Minggu, 23 Februari 2020

Mengenal Lebih Dalam Tentang 3 Jenis Fisioterapi Stroke dan Fungsinya


Ketika pembuluh darah di otak pecah maka akan mempengaruhi sistem gerak pada tubuh manusia, hal ini disebabkan karena memang semua bagian tubuh manusia tersebut dikontrol oleh otak. Sehingga kerap kali menyebabkan terjadinya kelumpuhan, masalah kesehatan semacam ini dikenal juga sebagai stroke, pastinya banyak yang sudah tidak asing dengan penyakit yang satu ini bukan. Mengingat kondisi tersebut bisa dialami oleh siapa saja, hanya saja orang-orang yang sudah lanjut usia, kemudian juga memiliki gaya hidup yang tidak sehat lebih beresiko tinggi untuk mengalaminya. Biasanya mereka yang sudah terkena penyakit ini fase penyembuhannya juga cukup lama, bahkan juga harus menjalani fisioterapi pada stroke guna mengembalikan fungsi tubuh seperti sedia kala.

Jika seandainya pertolongan setelah terkena serangan stroke ini terlambat akibatnya juga sangat membahayakan, karena bisa jadi nantinya pasien akan mengalami kelumpuhan secara total atau bahkan sampai kematian. Itulah mengapa jika seandainya terjadi serangan maka dianjurkan untuk segera dibawa ke rumah sakit guna mendapatkan pengobatan. Bahkan untuk waktu yang tepat di dalam menjalani terapi tersebut setidaknya adalah sekitar 24 hingga 48 jam pasca serangan, jika seandainya kondisi pasien sudah cukup stabil, sehingga pemulihan bisa lebih optimal.

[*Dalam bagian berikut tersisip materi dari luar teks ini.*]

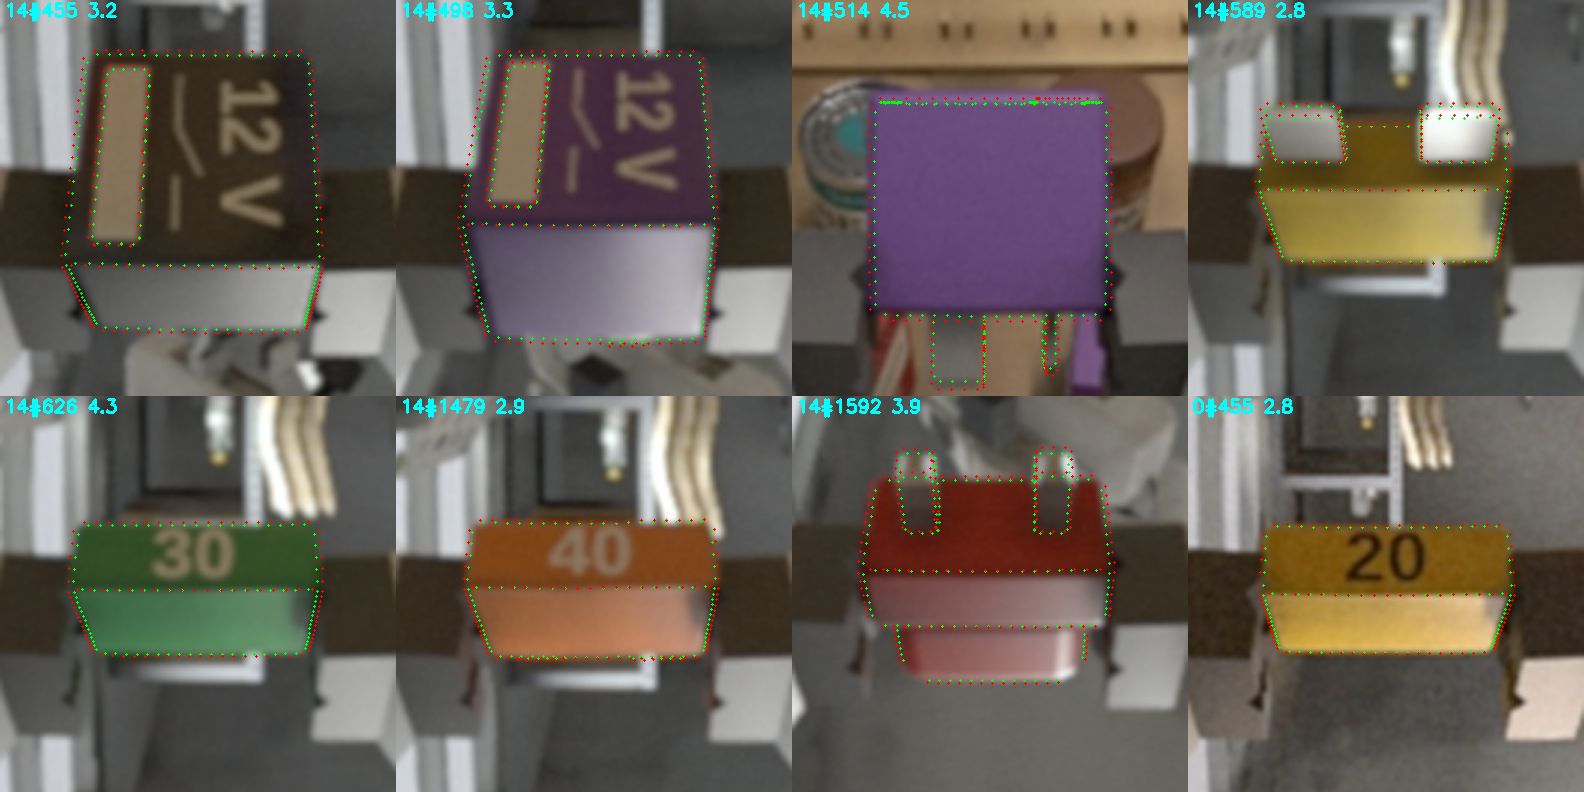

Fungsi fisioterapi stroke ini juga macam-macam, mulai dari memperkuat anggota gerak atau anggota tubuh dari pasien untuk bisa melakukan aktivitas sebagaimana mestinya, sampai dengan mengembalikan fungsi atau kemampuan lain seperti berbicara dan juga ingatannya. Agaknya jenis terapi pasca stroke ini juga terbagi atas beberapa, diantaranya adalah:

  1. Terapi memori, seperti namanya maka jenis terapi ini digunakan untuk mengembalikan ingatan pasien atau penderitanya. Karena mereka yang menderita stroke biasanya akan kehilangan sebagian memori, bahkan juga ada yang hilang sepenuhnya, tergantung dari tingkat keparahan serangannya tersebut. Langkah-langkah terapi yang dapat dilakukan diantaranya mulai dari menstimulus otak dengan berbagai macam permainan, lebih sering bergerak sampai dengan mengulang-ngulang informasi yang didapatkannya. Bertemu dengan orang lain juga akan membantu mereka untuk mengembalikan memori.
  2. Terapi gerak, jenis yang lainnya adalah terapi gerak, ini adalah bagian yang sangat penting karena kebanyakan diantara penderita stroke, khususnya adalah yang ringan memang akan bermasalah dengan kemampuan gerak mereka, sehingga tentunya akan sangat mengganggu kualitas hidupnya bukan. Hal ini bisa dilakukan dengan mengikuti terapi di rumah sakit dengan bantuan seorang fisoterapis, ataupun juga terapi ringan yang dapat dilakukan di rumah, jika seandainya kondisinya memang tidak terlalu parah. Maka latihan-latihan ringan tersebut dapat dilakukan sendiri di rumah.
  3. Terapi bicara, stroke juga akan mengurangi kemampuan berbicara penderitanya. Sehingga harus mengembalikan kemampuan tersebut dengan jalan terapi, selain melatih kemampuan berbicaranya, sebenarnya terapi yang satu ini juga sangatlah berguna di dalam melatih otot-otot untuk menelan, sehingga tidak akan kesulitan di dalam makan atau mendapatkan asupan nutrisi. Terapi ini dilakukan dengan cara melatih mereka mengucapkan kata-kata atau huruf, dilakukan secara berulang-ulang agar otot-otot mulut terbiasa kembali, juga dilakukan dengan melatih kemampuan membaca maupun menulis.

Setidaknya itulah beberapa jenis fisioterapi stroke yang dilakukan bagi pasien yang terkena serangan atau masalah kesehatan tersebut. Hal ini juga dibantu dengan konsumsi obat-obatan untuk memulihkan kondisinya agar bisa membaik, meskipun mungkin tidak akan bisa pulih total atau sampai 100 persen, apalagi bagi mereka yang kondisinya sudah cukup parah.